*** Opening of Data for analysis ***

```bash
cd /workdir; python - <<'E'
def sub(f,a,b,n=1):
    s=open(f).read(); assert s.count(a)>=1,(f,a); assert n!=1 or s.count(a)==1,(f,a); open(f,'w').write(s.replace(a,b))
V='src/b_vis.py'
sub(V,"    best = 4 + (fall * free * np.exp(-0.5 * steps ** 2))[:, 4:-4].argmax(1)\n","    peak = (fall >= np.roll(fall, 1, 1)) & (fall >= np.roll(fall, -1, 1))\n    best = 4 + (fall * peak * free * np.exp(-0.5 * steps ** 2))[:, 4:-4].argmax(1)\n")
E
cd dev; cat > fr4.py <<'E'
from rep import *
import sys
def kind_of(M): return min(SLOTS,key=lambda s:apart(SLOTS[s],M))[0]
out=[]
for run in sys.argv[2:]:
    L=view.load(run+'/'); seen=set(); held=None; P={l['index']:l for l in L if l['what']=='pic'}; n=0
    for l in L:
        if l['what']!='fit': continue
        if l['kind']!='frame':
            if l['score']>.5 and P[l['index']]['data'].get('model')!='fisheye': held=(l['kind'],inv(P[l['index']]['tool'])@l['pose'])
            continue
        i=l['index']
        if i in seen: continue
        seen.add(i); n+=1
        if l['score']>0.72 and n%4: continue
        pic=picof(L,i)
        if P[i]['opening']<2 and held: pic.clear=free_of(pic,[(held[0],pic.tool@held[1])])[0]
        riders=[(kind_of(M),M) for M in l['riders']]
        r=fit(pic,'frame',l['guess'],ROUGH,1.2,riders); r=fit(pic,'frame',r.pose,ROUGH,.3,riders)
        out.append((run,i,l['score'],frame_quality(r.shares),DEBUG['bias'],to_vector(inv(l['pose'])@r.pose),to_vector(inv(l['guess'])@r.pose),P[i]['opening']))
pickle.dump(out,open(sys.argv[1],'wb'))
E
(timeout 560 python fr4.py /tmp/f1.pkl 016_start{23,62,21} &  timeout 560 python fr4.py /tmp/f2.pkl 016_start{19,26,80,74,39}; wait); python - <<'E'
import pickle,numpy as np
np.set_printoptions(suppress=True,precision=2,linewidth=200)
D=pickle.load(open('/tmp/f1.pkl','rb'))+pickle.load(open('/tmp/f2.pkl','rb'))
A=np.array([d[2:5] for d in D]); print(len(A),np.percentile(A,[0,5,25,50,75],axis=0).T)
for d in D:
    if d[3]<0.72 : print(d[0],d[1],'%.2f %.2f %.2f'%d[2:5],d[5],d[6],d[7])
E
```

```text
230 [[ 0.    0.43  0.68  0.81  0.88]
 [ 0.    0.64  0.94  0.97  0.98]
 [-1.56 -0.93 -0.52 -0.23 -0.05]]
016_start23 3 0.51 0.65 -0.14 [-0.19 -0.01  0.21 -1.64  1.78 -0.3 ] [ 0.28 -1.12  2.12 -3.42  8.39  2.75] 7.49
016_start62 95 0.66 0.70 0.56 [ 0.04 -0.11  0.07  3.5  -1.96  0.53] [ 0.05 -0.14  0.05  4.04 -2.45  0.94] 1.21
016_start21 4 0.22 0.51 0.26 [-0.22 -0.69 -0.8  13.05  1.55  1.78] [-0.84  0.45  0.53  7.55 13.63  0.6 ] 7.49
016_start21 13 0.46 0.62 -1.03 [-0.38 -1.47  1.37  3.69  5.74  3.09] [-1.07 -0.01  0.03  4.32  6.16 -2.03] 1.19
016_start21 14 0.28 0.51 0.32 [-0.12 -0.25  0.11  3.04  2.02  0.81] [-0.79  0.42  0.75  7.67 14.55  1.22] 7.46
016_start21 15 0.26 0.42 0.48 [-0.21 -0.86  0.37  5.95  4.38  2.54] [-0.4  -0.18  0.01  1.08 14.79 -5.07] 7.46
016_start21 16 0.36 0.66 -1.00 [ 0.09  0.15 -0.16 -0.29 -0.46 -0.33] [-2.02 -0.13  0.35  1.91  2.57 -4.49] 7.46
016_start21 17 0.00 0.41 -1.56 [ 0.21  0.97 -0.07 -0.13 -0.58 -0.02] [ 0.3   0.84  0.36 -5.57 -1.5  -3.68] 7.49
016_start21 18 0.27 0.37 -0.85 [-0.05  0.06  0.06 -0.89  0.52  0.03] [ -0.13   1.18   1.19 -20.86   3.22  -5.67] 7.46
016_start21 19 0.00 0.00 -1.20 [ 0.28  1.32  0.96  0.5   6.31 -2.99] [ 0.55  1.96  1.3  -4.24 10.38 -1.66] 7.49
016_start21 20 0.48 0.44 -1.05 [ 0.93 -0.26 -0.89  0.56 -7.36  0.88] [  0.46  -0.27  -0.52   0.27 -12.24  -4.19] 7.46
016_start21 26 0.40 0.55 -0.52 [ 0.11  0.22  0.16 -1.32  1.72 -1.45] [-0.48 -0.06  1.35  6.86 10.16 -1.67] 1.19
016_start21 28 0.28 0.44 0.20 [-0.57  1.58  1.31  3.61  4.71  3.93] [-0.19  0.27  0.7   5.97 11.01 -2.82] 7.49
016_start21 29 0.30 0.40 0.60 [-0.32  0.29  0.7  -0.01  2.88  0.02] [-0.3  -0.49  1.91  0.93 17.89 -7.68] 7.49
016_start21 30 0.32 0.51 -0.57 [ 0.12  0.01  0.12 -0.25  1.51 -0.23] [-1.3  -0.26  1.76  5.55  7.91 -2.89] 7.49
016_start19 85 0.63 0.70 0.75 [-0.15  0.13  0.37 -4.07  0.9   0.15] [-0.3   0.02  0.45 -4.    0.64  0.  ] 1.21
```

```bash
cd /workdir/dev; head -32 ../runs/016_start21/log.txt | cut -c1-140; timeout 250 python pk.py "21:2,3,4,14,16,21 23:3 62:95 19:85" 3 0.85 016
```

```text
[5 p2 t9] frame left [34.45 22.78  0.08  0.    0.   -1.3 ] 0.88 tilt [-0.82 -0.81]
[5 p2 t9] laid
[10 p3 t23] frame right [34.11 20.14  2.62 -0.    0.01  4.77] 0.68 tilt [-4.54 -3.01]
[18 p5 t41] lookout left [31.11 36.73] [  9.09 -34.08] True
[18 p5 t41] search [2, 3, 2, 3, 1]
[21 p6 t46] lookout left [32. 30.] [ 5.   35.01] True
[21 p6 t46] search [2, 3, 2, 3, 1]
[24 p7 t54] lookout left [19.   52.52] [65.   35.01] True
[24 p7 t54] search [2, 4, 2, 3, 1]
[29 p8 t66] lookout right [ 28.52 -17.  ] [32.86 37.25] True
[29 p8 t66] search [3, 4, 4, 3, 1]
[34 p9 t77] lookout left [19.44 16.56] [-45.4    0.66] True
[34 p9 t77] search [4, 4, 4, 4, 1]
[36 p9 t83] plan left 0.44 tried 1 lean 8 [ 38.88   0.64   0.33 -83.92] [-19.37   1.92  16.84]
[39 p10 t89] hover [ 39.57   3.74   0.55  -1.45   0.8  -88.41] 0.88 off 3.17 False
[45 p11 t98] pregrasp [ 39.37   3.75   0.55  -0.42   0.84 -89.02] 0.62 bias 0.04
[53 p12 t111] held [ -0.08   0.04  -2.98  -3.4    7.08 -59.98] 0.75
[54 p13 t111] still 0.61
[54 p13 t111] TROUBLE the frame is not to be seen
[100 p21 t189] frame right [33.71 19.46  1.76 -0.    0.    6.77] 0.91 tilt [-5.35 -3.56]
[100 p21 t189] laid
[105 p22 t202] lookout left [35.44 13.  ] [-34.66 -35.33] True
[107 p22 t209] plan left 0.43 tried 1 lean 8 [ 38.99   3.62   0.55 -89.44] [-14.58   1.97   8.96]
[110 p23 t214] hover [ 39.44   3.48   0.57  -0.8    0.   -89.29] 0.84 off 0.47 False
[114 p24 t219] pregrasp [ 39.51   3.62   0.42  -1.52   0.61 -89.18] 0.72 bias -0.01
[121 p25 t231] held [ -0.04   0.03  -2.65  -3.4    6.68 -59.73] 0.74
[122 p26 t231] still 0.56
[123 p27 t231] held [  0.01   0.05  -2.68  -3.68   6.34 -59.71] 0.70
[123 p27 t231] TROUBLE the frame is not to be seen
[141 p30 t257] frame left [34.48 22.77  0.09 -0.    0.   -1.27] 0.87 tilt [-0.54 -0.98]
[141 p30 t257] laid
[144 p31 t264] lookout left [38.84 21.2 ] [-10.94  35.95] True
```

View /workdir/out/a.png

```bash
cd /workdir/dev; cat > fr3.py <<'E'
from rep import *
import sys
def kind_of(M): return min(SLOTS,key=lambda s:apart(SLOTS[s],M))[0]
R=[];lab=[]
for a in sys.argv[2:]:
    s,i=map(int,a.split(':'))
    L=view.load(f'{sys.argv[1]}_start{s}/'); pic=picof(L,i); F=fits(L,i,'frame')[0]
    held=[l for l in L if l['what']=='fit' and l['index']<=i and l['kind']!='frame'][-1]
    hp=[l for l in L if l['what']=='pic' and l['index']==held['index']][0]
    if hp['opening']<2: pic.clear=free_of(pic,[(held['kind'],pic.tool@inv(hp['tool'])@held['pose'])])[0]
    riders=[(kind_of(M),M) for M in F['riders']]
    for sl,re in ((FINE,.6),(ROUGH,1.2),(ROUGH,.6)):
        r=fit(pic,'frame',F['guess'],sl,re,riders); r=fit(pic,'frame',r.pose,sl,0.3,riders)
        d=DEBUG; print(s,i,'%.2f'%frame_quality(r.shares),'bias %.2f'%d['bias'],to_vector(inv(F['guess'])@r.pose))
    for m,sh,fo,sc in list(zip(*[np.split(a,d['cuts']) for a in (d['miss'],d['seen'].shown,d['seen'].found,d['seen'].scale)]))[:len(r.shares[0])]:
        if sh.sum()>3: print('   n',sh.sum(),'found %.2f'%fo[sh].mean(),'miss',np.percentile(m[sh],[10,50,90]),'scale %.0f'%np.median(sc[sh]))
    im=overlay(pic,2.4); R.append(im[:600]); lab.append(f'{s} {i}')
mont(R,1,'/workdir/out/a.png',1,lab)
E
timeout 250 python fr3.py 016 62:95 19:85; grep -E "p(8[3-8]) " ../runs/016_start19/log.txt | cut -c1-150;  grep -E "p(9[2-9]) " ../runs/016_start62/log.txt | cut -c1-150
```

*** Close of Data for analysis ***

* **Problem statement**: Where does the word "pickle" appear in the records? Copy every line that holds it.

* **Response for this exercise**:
pickle.dump(out,open(sys.argv[1],'wb'))
import pickle,numpy as np
D=pickle.load(open('/tmp/f1.pkl','rb'))+pickle.load(open('/tmp/f2.pkl','rb'))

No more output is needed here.